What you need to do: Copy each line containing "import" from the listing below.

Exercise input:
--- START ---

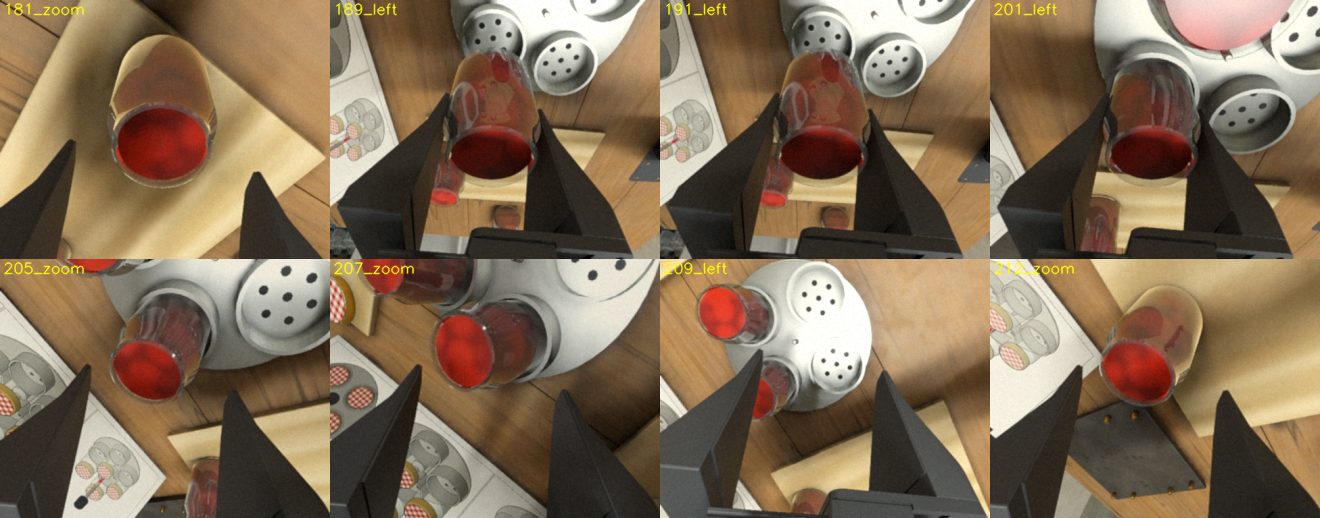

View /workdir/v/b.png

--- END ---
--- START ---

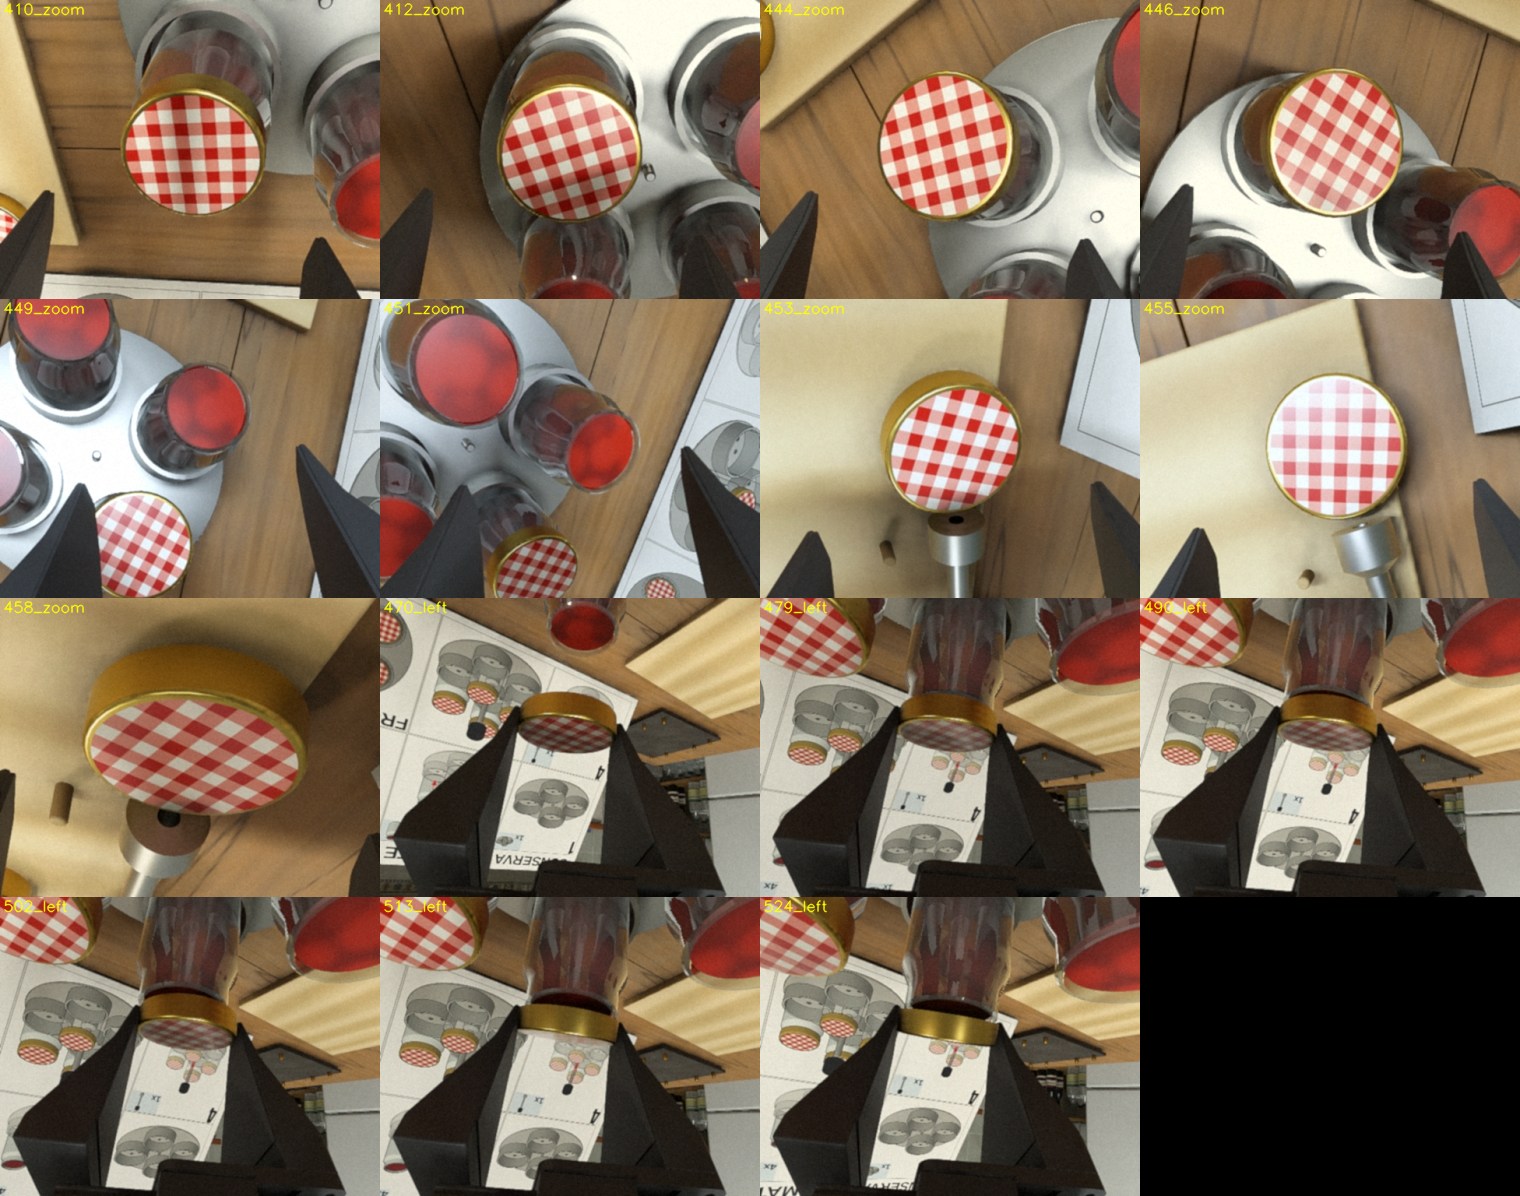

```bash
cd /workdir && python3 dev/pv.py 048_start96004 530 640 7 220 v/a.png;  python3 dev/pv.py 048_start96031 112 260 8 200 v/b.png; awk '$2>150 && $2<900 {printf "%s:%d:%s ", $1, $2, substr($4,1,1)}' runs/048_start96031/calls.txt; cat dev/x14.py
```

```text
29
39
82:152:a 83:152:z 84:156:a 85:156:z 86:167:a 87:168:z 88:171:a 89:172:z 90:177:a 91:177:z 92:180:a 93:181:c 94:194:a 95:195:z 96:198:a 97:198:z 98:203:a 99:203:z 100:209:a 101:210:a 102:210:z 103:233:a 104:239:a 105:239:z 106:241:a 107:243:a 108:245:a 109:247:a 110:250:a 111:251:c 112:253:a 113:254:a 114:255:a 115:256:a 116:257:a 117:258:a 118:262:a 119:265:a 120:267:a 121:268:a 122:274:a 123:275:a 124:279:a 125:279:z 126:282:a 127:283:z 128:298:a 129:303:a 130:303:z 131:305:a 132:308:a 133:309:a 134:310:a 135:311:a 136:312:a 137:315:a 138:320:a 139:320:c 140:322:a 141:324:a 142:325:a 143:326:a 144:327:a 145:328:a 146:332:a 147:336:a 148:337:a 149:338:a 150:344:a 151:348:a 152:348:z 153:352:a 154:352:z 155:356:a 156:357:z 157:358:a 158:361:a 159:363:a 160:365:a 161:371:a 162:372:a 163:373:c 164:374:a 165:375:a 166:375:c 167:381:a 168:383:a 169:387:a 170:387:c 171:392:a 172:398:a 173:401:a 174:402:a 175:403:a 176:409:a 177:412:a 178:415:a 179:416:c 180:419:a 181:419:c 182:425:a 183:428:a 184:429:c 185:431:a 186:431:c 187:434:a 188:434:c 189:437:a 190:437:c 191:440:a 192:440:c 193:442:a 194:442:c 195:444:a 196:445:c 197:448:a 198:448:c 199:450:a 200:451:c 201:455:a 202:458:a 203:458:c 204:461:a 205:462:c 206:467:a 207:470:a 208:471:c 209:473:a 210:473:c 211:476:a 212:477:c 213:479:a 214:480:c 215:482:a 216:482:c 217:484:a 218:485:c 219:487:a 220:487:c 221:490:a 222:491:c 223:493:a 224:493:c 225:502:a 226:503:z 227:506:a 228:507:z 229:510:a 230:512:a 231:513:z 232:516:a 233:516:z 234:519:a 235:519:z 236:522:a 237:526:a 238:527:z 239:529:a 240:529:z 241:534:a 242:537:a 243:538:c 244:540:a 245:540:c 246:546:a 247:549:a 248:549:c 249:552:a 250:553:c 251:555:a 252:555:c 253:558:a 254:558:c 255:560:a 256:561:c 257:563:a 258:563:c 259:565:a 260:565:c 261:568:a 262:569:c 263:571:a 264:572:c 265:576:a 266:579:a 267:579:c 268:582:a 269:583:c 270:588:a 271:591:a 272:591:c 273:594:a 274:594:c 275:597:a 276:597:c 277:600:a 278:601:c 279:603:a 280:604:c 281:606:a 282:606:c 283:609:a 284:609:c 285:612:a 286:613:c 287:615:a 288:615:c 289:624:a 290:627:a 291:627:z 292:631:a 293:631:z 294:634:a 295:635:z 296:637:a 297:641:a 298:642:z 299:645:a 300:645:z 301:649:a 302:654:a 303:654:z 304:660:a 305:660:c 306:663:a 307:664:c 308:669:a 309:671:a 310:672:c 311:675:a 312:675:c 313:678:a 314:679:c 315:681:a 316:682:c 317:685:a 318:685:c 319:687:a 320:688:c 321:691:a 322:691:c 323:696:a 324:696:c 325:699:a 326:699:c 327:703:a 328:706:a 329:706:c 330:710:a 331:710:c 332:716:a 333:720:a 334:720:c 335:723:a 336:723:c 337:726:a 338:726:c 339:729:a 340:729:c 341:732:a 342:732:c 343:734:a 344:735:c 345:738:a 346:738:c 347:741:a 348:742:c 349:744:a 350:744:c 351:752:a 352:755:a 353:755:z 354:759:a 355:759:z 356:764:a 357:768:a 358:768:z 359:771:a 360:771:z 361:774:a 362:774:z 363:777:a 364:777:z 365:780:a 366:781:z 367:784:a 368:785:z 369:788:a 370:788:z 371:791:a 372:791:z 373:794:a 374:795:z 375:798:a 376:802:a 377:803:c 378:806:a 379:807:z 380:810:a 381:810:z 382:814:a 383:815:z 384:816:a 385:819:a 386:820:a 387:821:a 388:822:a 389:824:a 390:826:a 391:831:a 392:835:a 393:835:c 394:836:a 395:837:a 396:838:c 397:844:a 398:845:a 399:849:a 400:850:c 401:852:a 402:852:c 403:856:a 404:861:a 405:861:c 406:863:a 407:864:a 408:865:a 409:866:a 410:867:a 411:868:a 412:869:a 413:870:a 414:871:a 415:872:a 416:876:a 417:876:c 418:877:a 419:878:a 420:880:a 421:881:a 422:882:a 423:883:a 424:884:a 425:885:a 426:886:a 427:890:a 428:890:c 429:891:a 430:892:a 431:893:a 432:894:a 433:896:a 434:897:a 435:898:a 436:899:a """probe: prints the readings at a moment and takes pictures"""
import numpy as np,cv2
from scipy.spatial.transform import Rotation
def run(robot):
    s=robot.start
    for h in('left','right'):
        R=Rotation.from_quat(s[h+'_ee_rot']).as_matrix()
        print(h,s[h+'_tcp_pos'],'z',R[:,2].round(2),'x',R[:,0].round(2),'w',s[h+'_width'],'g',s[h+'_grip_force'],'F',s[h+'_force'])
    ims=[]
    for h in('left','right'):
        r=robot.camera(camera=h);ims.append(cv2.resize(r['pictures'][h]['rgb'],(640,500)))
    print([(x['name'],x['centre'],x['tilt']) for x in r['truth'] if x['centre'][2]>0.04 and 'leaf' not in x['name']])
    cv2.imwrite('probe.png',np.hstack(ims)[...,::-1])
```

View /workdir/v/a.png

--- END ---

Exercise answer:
import numpy as np,cv2
from scipy.spatial.transform import Rotation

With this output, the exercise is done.